Experiments with Nikon D600 exposure - seems too aggressive

Started Sep 21, 2012 | Discussions thread
Mako2011 Forum Pro • Posts: 24,426
Re: Experiments with Nikon D600 exposure - seems too aggressive

creaDVty wrote:

u007 wrote:

However, with the samples you posted I think you pretty much got what you asked for. Shooting a black car, the camera sees black and purposefully tries to make it grey. For a black car filling most of the frame, I would know to tell the camera -1eV at least.

For my older cameras, I would indeed dial the EV down for a dark-toned subject. For the D600, I was testing to see if the camera had a smarter exposure meter that could correctly guess that I was shooting a dark-toned subject. How might it do that? Given that there was a white object in the scene, it could have said, hey there's this object that's really bright, and there's this object that is much darker. Perhaps the bright object is white and the dark object is black.

Normaly it might have done that had you not told it to meter to make the car grey.
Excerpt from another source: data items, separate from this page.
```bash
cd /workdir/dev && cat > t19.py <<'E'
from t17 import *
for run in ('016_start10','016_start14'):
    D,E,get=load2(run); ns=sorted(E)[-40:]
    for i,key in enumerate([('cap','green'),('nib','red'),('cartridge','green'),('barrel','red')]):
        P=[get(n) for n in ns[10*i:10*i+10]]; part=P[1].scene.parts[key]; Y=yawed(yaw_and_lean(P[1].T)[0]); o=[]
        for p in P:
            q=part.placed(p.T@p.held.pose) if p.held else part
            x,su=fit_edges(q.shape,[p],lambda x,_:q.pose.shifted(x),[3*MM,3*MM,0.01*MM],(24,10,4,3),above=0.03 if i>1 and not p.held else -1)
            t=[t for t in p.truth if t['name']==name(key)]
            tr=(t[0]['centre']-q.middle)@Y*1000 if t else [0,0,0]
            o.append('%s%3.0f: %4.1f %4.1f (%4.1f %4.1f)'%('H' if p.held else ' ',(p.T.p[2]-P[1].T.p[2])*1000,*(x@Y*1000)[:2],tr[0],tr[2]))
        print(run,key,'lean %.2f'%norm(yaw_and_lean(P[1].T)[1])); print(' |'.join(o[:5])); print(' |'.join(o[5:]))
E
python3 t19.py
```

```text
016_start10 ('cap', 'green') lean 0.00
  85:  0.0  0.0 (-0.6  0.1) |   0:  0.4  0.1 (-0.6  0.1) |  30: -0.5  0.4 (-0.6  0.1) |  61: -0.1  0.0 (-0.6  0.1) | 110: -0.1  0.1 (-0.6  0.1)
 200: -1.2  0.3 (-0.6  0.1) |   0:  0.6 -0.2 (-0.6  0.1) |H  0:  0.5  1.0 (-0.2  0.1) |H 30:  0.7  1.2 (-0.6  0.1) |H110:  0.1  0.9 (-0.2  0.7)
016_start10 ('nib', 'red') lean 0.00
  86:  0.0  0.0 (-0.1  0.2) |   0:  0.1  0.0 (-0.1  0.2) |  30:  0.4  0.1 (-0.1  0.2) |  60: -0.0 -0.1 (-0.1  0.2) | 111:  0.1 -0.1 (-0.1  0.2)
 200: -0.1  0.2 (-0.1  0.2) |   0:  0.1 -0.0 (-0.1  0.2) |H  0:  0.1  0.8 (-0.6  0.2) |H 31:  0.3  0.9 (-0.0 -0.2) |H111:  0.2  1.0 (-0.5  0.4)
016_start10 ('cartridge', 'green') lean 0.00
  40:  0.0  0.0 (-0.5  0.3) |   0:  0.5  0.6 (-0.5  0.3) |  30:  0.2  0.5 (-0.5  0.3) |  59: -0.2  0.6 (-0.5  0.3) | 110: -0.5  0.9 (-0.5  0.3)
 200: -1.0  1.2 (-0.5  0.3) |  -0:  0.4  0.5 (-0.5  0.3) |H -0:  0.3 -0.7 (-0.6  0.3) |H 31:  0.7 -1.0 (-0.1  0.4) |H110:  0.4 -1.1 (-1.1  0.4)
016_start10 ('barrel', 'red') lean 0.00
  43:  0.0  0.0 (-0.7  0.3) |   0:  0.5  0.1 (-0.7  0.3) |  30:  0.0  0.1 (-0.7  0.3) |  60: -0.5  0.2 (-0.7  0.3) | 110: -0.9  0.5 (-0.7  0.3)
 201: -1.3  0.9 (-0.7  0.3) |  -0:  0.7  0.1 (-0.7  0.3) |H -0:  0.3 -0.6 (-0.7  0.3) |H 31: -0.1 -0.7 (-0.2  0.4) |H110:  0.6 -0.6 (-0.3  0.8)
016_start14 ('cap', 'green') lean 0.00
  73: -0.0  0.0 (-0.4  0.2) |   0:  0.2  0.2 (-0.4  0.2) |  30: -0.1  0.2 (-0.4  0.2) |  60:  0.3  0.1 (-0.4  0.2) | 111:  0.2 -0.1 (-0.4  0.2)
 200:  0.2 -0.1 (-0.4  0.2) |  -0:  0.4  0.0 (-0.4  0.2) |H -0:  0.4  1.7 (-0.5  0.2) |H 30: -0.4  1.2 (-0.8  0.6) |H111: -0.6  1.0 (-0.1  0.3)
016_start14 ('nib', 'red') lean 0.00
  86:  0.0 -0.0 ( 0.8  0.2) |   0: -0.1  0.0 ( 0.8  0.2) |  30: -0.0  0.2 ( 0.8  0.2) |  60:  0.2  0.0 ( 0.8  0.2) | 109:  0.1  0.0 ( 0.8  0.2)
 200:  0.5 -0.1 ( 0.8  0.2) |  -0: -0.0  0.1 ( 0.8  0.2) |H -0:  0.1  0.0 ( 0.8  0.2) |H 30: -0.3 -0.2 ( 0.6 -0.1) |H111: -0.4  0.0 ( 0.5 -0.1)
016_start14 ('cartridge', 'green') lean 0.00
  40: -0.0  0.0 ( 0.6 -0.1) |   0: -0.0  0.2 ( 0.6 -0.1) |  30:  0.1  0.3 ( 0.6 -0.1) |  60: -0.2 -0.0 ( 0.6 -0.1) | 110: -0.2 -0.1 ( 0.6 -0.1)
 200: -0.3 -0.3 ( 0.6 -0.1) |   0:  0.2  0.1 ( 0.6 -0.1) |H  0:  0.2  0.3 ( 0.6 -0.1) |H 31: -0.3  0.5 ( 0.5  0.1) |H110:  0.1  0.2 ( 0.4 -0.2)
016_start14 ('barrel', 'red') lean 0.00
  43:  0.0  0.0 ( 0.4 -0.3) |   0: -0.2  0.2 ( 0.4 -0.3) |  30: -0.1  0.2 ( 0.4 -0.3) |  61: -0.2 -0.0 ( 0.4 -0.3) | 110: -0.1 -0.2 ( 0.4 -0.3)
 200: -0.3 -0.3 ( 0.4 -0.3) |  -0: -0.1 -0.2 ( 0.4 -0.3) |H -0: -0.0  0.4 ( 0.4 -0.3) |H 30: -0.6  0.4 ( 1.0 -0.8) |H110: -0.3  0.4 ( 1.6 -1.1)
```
Focus is one thing but even matrix meter sees your placement of the focus point (focus bias) as an instruction to meter that point as the mid-tone....to some degree. It did fight back and gave a better result than had you used spot meter...but you have to take charge sometimes even as good as the matrix algorithm is.

You'd need some sort of HDR to manage all of that dynamic range within a single shot.

Well, I hope no one shoots me for saying this, but my approach would have been to underexpose the scene sufficiently to not blow the sky, then bring up the exposure for the midtones in post. It appeared from the histogram that there was still a lot of room left in the shadow side.

Not a bad strategy....meter for the mid-tones then check the highlights

Personally, I don't mind blown highlights if my subject is exposed how I want it. But if you would prefer to always be conservative and preserve highlights at all costs, you can set that as an option by reconfiguring the meter to underexpose (at least in the d800).

I used to not care so much about blown highlights but now I care about it a lot because in my opinion blown highlights make a shot look clearly digital instead of similar to film.

Depends...metering to not blow highlights that have no detail worth saving may unnecessarily bring noise to the shadows later.

That is why I still love my S5. I was hoping that with the D600's tremendous shadow recovery, I could intentionally underexpose to preserve highlights then bring up the exposure without too much noise.

You can...to a degree. You still have to evaluate the totality of the scene to see what might work best....no one size fits all, but indeed....the sock does stretch more now

As for biasing the meter yes the D600 has that feature as well. I've avoided doing that until now because I feel it is like surrendering some control but maybe that is the right thing to do.

You're not surrendering control...you're taking more of it. The goal should be to evaluate the scene....use the appropriate settings and mode for it...then perhaps check the histogram to ensure YOU got it right in your decisions.